Once his boots and armor were off, he moved to her side, settling gently on the bed. He reached out one hand to brush across her cheek and tuck a strand of hair behind her ear. “Are you okay?” he asked carefully, noticing the brief flash of sadness that must’ve shown in her features.
She turned her face away, rubbing her left hand against the stinging skin of her right palm. He noticed, and took her hand in his, lifting it to his stone. She tensed, but the moment her skin touched the cold necklace, the pain went away. She turned back toward him.
“That’s one Tia told me about,” he whispered. “The closer we get, the less it will hurt.”
She smiled wanly. “Thank you.”
He pulled her close, and she leaned her head against his chest, listening to his heartbeat through his shirt. He ducked his head down, his lips finding her ears, and he teased at them gently with his mouth. “There’s something else, saka,” he murmured into her hair.
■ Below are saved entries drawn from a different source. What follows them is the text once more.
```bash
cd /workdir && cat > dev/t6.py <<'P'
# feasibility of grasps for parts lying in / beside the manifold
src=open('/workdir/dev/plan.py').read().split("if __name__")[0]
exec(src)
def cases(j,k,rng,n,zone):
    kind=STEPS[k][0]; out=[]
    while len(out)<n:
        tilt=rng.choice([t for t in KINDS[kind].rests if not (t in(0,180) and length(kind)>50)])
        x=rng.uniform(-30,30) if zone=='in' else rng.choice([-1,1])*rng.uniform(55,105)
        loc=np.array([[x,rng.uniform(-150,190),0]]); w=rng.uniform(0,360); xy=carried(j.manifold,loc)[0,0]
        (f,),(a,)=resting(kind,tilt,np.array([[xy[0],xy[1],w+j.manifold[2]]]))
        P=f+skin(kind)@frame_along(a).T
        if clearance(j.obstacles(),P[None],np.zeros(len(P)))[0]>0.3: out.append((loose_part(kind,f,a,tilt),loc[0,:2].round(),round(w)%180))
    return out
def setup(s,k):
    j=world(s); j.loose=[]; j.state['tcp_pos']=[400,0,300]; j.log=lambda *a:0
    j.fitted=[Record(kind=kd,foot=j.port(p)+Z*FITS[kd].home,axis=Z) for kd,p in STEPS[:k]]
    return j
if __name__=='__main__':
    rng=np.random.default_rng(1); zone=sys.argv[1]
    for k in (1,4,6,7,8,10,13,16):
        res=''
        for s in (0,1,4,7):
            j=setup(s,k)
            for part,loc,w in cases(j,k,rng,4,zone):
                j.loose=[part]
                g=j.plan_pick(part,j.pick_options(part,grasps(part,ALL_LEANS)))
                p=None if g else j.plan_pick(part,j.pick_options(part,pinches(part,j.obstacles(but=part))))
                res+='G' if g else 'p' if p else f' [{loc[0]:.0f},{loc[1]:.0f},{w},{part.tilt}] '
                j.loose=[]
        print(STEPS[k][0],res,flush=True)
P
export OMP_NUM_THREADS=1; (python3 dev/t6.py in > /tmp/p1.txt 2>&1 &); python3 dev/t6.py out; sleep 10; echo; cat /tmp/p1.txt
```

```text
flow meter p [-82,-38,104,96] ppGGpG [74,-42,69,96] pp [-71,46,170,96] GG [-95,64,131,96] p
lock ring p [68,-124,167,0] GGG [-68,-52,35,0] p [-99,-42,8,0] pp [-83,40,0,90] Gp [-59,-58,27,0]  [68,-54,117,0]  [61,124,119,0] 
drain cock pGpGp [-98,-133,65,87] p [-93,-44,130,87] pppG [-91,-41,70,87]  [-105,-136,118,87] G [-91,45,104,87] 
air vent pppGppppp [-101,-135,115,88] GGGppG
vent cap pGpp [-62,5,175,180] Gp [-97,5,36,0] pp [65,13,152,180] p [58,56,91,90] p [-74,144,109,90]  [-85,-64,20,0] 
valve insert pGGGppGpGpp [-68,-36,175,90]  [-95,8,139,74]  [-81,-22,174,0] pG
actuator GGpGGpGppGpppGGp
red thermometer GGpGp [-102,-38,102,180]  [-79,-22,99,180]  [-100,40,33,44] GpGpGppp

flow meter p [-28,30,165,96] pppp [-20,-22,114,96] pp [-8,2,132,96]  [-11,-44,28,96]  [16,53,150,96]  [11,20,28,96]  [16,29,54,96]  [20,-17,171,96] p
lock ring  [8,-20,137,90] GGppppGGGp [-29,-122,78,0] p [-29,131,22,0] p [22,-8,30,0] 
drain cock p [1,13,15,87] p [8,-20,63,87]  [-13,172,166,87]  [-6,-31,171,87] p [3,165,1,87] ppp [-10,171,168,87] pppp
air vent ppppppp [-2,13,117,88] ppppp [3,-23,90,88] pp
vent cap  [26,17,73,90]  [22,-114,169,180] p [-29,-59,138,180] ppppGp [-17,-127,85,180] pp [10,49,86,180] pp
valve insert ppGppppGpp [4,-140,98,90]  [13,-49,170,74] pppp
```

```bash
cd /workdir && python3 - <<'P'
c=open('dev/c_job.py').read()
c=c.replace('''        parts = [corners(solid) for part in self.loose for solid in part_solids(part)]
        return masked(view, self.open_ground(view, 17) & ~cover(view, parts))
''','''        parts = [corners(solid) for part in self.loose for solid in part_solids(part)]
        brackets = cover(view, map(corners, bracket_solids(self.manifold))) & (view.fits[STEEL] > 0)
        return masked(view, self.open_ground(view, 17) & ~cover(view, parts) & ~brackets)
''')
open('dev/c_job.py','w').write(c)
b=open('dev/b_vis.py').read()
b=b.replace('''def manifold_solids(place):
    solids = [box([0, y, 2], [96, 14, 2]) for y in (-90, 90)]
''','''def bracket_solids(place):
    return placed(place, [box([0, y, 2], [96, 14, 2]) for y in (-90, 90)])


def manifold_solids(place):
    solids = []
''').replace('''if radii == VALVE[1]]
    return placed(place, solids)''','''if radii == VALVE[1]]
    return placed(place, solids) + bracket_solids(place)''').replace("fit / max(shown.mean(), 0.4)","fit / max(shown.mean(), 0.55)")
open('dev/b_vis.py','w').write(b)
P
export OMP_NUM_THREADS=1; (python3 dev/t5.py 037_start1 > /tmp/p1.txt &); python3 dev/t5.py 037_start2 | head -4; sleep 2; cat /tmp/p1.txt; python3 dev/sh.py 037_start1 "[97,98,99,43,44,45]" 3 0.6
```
She pulled away suddenly, ashamed to tell him. He must’ve read it in her features, because he pulled her head down to lean on his shoulder. “I feel I’ve betrayed Danjo,” she breathed into the silence.
He began to rock her gently as he rubbed her shoulder and arm in a slow, soothing motion. “It was meant to be this way,” he began, holding her tightly. “It was supposed to be Danjo and Cicao, and you and me. Don’t feel you’ve betrayed him. You need this. He told you so himself.” He pulled her away for a moment to look deep into her blue eyes. “We’ve been killing ourselves with grief, and someone finally decided to do something about it. We’ve been too deep in our own pain to realize that there is always a reason for what happens. We need each other more than anyone could possibly need someone, but we were too soulsick to realize that.” He pulled her close again, leaning his face close to hers as he rocked her again. “Saka, I love you more than I’ve ever loved anyone...even Cicao.” The last words caught in his throat, and she realized he spoke the truth.
“And I need you more than ever,” she replied, pulling him down for a kiss. “But I can’t help but feel like I’ve betrayed Danjo.”
He held her ever closer. “You need this more than I do,” he replied, and kissed her deeply, passionately, until they were lost in each other.